I was stunned at revelation of Alison’s brutal death.

“It was skillfully made to look like a case of violent robbery. And a sad sobbing Ali garnered TV generated public sympathy, but not for long. Shankar called the police and gave them her letters.”

“The scoundrel was sent for a life term in Jail. But he threatened to take revenge one day.” Gokul slapped himself hard few times, as I looked on, unable to react.

“Shankar’s only son from first wife, Vishnu visited his lonely and grieving father. He was very bright like him and was studying in US. He rarely visited us before, due to that foul woman.”

Gokul turned silent for a long time, turned his increasingly tears swelled eyes away from me and ultimately mumbled softly with great effort.

“One morning I had a huge hangover and…. couldn’t get up to sit at the store down stairs…..Oh Krishna… I still repent my stupid chronic drinking and allowing Vishnu to take my place. Oh my god why did I do that... why I was so foolish…. forgive me Vishnu?”

Gokul tried to wipe streams of tears from his sad face and in almost crying voice, he continued, punctuated with loud hiccups.

“I faintly heard people banging my door…. somehow wobbling down to the shop… That son of bitch Ali laughing… holding a gun …mouthing obscenities, asking about Shankar…the lifeless body of Vishnu… blood oozing from his head...Police arrived…warned and aimed guns at the madman...Ali raised the gun at police…One gunshot and that motherfucker slumped…. Only if I had not been so drunk… Vishnu would be alive…why did he have to die? Everyone knows he died because of me…I killed him…Oh Krishna…forgive me…”

He slumped down on the floor with streams of tears flooding his contorted face.
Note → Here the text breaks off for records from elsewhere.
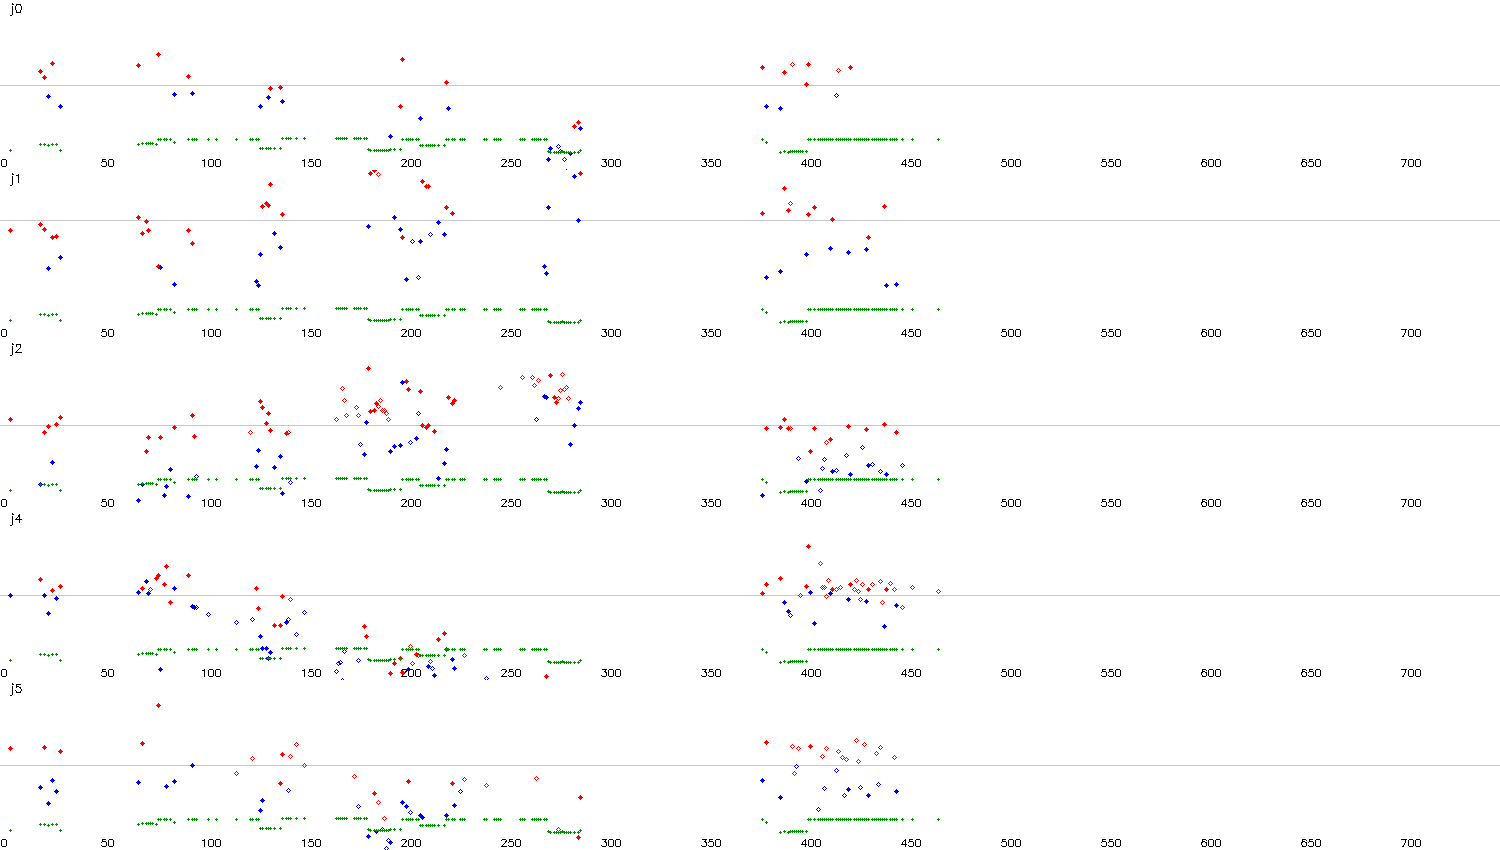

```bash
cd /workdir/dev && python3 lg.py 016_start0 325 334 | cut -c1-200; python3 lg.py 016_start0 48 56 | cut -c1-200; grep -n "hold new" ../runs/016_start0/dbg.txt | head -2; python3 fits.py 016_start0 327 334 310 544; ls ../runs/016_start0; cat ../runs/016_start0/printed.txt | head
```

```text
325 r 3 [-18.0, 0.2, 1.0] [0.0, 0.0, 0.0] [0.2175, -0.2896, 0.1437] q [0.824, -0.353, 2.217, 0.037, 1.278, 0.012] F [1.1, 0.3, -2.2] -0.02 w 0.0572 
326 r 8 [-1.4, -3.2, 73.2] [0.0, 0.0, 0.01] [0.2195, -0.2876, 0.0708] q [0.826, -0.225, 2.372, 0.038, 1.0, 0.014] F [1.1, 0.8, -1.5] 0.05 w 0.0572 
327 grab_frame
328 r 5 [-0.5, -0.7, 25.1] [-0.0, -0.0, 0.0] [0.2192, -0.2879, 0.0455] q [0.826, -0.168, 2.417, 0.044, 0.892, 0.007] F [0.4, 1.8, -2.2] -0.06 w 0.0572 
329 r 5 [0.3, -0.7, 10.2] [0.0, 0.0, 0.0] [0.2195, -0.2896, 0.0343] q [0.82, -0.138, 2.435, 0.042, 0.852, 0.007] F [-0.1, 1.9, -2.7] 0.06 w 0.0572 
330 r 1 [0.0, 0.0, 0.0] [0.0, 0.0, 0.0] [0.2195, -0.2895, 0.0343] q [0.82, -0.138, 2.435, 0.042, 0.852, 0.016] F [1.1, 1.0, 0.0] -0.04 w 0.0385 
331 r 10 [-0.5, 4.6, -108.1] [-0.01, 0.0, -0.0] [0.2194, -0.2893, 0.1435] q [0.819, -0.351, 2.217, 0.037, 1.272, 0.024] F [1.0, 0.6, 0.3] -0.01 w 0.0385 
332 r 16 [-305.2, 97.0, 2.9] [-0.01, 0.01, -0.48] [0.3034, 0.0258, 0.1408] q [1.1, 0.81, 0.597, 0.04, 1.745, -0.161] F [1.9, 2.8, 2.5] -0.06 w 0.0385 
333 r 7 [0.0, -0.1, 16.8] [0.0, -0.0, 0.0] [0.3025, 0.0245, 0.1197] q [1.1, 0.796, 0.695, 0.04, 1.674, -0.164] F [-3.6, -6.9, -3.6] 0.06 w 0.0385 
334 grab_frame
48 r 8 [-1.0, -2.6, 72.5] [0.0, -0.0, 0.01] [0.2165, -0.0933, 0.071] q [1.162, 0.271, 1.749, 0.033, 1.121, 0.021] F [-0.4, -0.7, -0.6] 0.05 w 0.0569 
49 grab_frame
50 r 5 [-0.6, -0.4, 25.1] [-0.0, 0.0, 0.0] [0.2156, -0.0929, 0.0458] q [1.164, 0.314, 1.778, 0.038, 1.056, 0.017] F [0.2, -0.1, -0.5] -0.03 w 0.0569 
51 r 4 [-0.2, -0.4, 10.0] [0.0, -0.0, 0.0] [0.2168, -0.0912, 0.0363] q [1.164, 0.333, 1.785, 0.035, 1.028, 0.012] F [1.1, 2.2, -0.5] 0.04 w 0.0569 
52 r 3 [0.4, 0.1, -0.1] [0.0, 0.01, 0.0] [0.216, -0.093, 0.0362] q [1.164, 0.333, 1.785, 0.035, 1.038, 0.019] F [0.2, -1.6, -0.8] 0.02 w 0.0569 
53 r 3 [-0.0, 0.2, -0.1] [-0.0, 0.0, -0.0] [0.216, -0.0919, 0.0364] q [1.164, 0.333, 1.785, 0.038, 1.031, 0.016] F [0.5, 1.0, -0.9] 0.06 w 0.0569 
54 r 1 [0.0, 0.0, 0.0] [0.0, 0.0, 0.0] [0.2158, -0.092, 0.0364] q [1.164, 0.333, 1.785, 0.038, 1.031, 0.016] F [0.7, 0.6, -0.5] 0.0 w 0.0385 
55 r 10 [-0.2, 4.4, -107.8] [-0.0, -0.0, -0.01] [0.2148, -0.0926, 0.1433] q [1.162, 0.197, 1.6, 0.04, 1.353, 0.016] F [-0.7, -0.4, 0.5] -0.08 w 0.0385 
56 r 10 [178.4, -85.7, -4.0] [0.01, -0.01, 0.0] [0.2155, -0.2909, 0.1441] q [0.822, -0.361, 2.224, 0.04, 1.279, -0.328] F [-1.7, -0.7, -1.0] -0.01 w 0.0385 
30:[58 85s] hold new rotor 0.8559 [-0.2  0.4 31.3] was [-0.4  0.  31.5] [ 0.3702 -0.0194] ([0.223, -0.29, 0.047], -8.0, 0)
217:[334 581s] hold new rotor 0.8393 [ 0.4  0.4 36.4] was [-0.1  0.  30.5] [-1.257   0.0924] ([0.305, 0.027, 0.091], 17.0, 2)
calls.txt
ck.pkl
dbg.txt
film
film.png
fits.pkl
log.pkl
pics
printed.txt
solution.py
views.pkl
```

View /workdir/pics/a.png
“This is our sordid past …that is what you were so hungry to dig up…weren’t you? You fucking pain digger...go away…now…don’t ever show your face again…go…write a story or make a film…get out…. you sleazy bastard… ”

Gokul started to weep loudly, rolling on floor, howling like a small child, beating his chest hard.

It was a long time before his weeping slowed down. I felt frozen, immobile and unable to comfort him in any way. The words seemed to have lost any meaning. A thick cloud of painful gloom had enveloped me completely in the heart wrenching tragedy of my hosts.

I suddenly become aware and was drawn to muted hiccups and sobbing from the other room.

KB was sitting on a lone chair looking at a large portrait with profound sense of loss and weeping as if trying hard to clean his wounded soul. The handsome man in the portrait had an uncanny resemblance to the weeping Shankar.

I stood speechless with a lump in throat and an increasingly blurred vision. 

Madhav Singh asserts his moral right as writer of this fictional story.